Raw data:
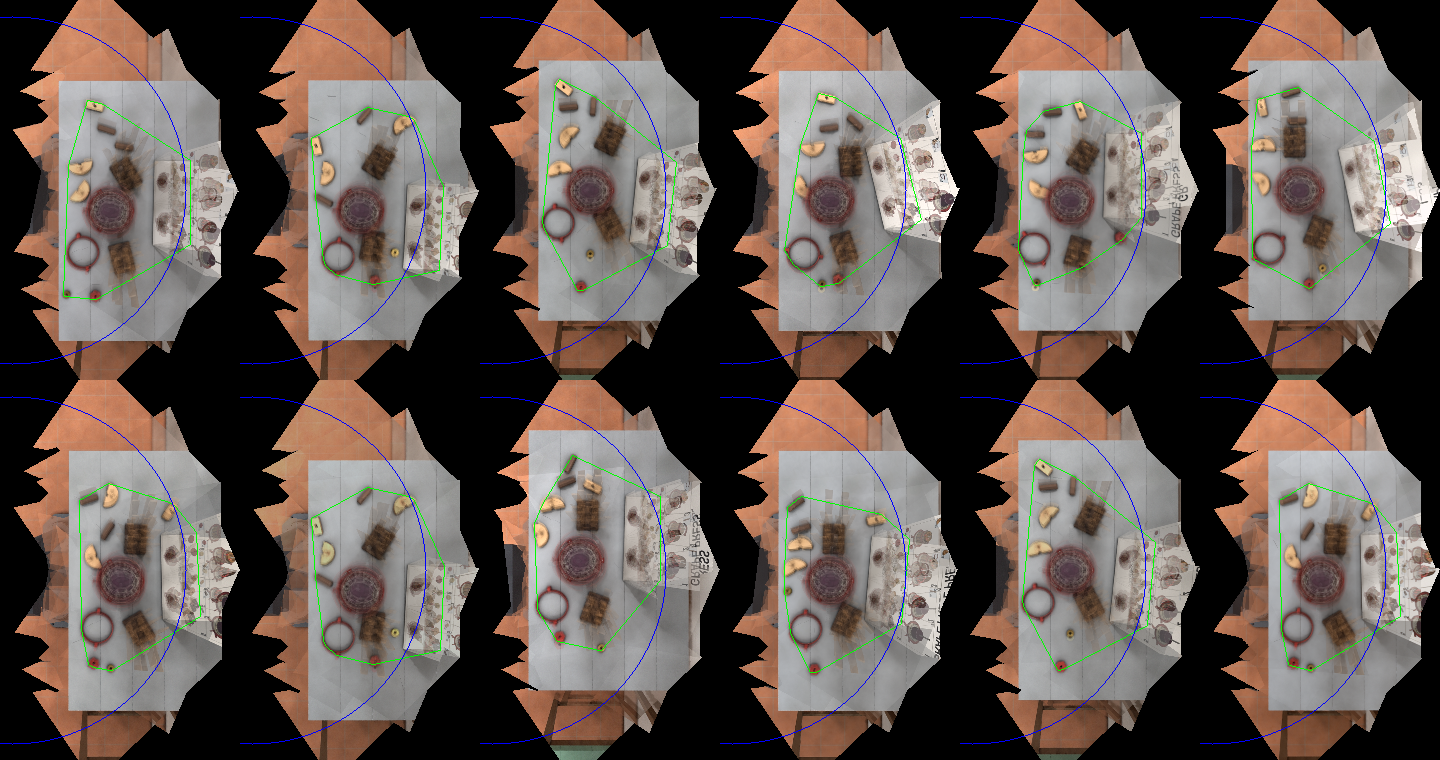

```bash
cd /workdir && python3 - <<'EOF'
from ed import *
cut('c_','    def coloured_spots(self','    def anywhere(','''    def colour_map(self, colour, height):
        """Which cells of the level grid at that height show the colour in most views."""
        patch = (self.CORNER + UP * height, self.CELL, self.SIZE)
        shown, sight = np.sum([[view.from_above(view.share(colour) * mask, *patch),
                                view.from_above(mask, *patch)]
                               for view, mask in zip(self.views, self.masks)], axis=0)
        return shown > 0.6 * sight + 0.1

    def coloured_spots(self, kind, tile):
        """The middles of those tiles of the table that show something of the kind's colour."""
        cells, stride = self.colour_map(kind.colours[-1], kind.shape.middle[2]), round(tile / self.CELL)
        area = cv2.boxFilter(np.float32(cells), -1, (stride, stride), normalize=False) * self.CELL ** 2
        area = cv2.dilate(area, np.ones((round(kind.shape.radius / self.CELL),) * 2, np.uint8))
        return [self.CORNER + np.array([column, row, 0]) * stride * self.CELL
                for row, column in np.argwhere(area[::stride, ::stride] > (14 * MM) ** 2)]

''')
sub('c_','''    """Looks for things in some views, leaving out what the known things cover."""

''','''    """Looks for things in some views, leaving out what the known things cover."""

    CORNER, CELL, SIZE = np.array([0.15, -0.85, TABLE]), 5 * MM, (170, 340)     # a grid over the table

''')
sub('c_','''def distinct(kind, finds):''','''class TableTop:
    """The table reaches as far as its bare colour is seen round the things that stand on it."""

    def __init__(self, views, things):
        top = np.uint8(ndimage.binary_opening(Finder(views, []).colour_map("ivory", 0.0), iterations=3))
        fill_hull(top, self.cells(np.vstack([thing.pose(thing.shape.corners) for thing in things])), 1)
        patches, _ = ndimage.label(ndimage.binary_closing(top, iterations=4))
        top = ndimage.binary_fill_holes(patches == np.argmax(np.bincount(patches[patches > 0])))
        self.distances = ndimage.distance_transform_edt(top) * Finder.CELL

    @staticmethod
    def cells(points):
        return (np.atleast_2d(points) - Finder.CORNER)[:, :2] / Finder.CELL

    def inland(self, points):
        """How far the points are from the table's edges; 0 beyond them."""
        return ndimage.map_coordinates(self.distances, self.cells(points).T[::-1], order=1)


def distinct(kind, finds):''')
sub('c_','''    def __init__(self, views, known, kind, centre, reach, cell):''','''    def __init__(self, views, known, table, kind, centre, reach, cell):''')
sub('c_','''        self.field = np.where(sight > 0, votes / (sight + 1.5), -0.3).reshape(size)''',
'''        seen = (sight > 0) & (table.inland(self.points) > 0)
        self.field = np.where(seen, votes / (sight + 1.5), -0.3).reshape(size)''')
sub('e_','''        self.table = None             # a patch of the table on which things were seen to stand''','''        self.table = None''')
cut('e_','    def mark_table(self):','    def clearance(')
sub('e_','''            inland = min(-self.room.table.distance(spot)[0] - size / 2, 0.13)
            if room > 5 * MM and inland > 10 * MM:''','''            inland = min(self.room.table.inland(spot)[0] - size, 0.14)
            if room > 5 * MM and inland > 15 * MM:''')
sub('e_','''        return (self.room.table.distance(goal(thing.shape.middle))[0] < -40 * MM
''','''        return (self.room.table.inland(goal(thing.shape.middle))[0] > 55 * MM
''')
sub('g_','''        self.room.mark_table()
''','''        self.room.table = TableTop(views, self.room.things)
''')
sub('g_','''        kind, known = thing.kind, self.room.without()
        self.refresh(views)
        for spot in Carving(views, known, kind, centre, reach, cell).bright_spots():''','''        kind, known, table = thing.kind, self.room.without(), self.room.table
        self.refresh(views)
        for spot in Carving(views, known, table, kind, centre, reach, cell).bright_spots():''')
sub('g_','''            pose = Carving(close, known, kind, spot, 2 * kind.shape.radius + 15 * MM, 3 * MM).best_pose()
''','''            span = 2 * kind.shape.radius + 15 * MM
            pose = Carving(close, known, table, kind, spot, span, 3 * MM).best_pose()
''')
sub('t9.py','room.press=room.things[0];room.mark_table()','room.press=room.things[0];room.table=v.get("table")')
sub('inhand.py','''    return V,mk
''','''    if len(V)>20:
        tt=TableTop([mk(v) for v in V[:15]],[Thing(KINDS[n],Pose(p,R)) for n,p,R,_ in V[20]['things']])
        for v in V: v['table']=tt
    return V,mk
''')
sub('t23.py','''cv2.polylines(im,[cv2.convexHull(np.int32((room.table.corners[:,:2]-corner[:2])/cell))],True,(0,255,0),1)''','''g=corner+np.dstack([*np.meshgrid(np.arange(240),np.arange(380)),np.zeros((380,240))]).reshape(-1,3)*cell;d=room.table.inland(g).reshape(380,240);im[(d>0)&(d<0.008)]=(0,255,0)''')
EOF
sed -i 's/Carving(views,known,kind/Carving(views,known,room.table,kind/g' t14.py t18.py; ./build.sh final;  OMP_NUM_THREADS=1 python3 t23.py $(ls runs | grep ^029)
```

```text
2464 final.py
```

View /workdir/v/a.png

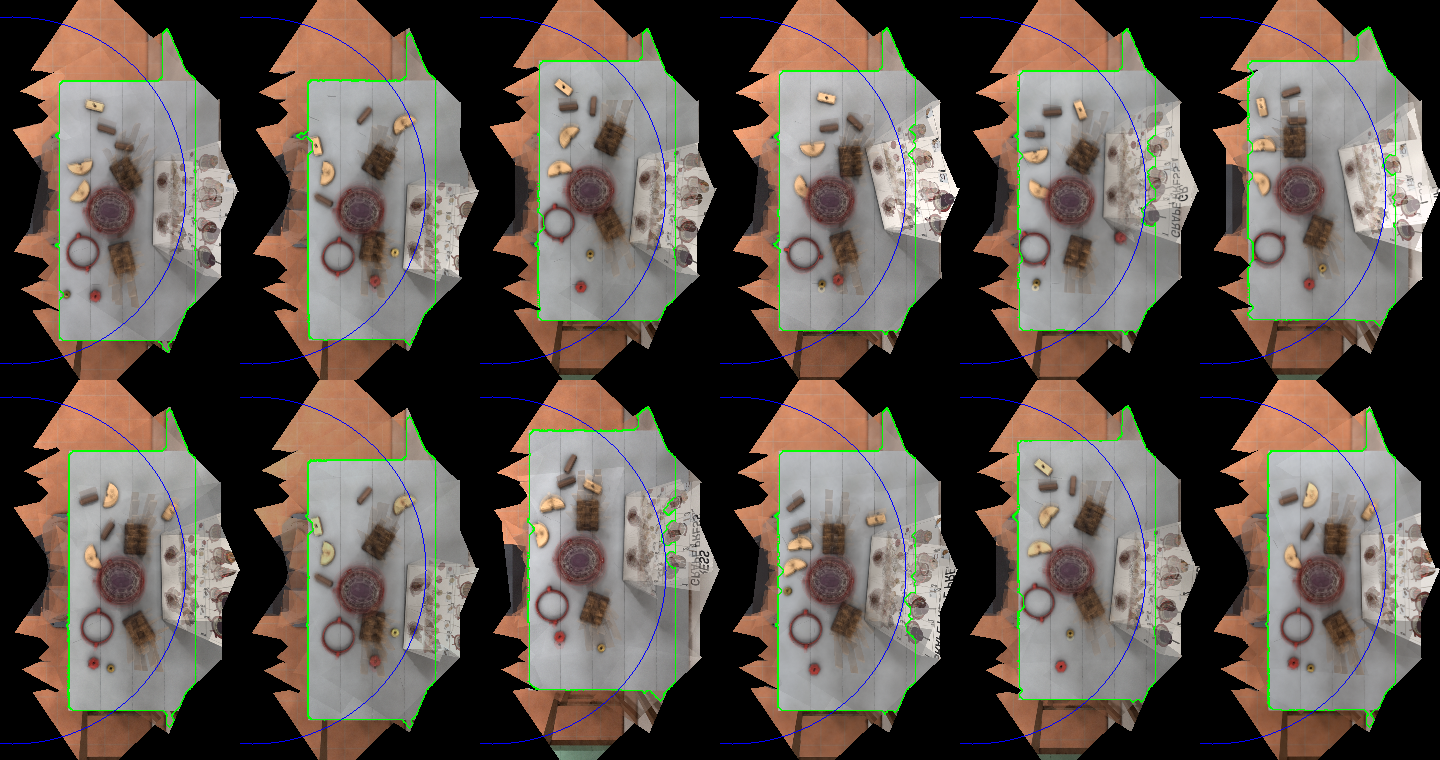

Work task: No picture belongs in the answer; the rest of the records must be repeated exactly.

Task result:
```bash
cd /workdir && python3 - <<'EOF'
from ed import *
cut('c_','    def coloured_spots(self','    def anywhere(','''    def colour_map(self, colour, height):
        """Which cells of the level grid at that height show the colour in most views."""
        patch = (self.CORNER + UP * height, self.CELL, self.SIZE)
        shown, sight = np.sum([[view.from_above(view.share(colour) * mask, *patch),
                                view.from_above(mask, *patch)]
                               for view, mask in zip(self.views, self.masks)], axis=0)
        return shown > 0.6 * sight + 0.1

    def coloured_spots(self, kind, tile):
        """The middles of those tiles of the table that show something of the kind's colour."""
        cells, stride = self.colour_map(kind.colours[-1], kind.shape.middle[2]), round(tile / self.CELL)
        area = cv2.boxFilter(np.float32(cells), -1, (stride, stride), normalize=False) * self.CELL ** 2
        area = cv2.dilate(area, np.ones((round(kind.shape.radius / self.CELL),) * 2, np.uint8))
        return [self.CORNER + np.array([column, row, 0]) * stride * self.CELL
                for row, column in np.argwhere(area[::stride, ::stride] > (14 * MM) ** 2)]

''')
sub('c_','''    """Looks for things in some views, leaving out what the known things cover."""

''','''    """Looks for things in some views, leaving out what the known things cover."""

    CORNER, CELL, SIZE = np.array([0.15, -0.85, TABLE]), 5 * MM, (170, 340)     # a grid over the table

''')
sub('c_','''def distinct(kind, finds):''','''class TableTop:
    """The table reaches as far as its bare colour is seen round the things that stand on it."""

    def __init__(self, views, things):
        top = np.uint8(ndimage.binary_opening(Finder(views, []).colour_map("ivory", 0.0), iterations=3))
        fill_hull(top, self.cells(np.vstack([thing.pose(thing.shape.corners) for thing in things])), 1)
        patches, _ = ndimage.label(ndimage.binary_closing(top, iterations=4))
        top = ndimage.binary_fill_holes(patches == np.argmax(np.bincount(patches[patches > 0])))
        self.distances = ndimage.distance_transform_edt(top) * Finder.CELL

    @staticmethod
    def cells(points):
        return (np.atleast_2d(points) - Finder.CORNER)[:, :2] / Finder.CELL

    def inland(self, points):
        """How far the points are from the table's edges; 0 beyond them."""
        return ndimage.map_coordinates(self.distances, self.cells(points).T[::-1], order=1)


def distinct(kind, finds):''')
sub('c_','''    def __init__(self, views, known, kind, centre, reach, cell):''','''    def __init__(self, views, known, table, kind, centre, reach, cell):''')
sub('c_','''        self.field = np.where(sight > 0, votes / (sight + 1.5), -0.3).reshape(size)''',
'''        seen = (sight > 0) & (table.inland(self.points) > 0)
        self.field = np.where(seen, votes / (sight + 1.5), -0.3).reshape(size)''')
sub('e_','''        self.table = None             # a patch of the table on which things were seen to stand''','''        self.table = None''')
cut('e_','    def mark_table(self):','    def clearance(')
sub('e_','''            inland = min(-self.room.table.distance(spot)[0] - size / 2, 0.13)
            if room > 5 * MM and inland > 10 * MM:''','''            inland = min(self.room.table.inland(spot)[0] - size, 0.14)
            if room > 5 * MM and inland > 15 * MM:''')
sub('e_','''        return (self.room.table.distance(goal(thing.shape.middle))[0] < -40 * MM
''','''        return (self.room.table.inland(goal(thing.shape.middle))[0] > 55 * MM
''')
sub('g_','''        self.room.mark_table()
''','''        self.room.table = TableTop(views, self.room.things)
''')
sub('g_','''        kind, known = thing.kind, self.room.without()
        self.refresh(views)
        for spot in Carving(views, known, kind, centre, reach, cell).bright_spots():''','''        kind, known, table = thing.kind, self.room.without(), self.room.table
        self.refresh(views)
        for spot in Carving(views, known, table, kind, centre, reach, cell).bright_spots():''')
sub('g_','''            pose = Carving(close, known, kind, spot, 2 * kind.shape.radius + 15 * MM, 3 * MM).best_pose()
''','''            span = 2 * kind.shape.radius + 15 * MM
            pose = Carving(close, known, table, kind, spot, span, 3 * MM).best_pose()
''')
sub('t9.py','room.press=room.things[0];room.mark_table()','room.press=room.things[0];room.table=v.get("table")')
sub('inhand.py','''    return V,mk
''','''    if len(V)>20:
        tt=TableTop([mk(v) for v in V[:15]],[Thing(KINDS[n],Pose(p,R)) for n,p,R,_ in V[20]['things']])
        for v in V: v['table']=tt
    return V,mk
''')
sub('t23.py','''cv2.polylines(im,[cv2.convexHull(np.int32((room.table.corners[:,:2]-corner[:2])/cell))],True,(0,255,0),1)''','''g=corner+np.dstack([*np.meshgrid(np.arange(240),np.arange(380)),np.zeros((380,240))]).reshape(-1,3)*cell;d=room.table.inland(g).reshape(380,240);im[(d>0)&(d<0.008)]=(0,255,0)''')
EOF
sed -i 's/Carving(views,known,kind/Carving(views,known,room.table,kind/g' t14.py t18.py; ./build.sh final;  OMP_NUM_THREADS=1 python3 t23.py $(ls runs | grep ^029)
```

```text
2464 final.py
```

View /workdir/v/a.png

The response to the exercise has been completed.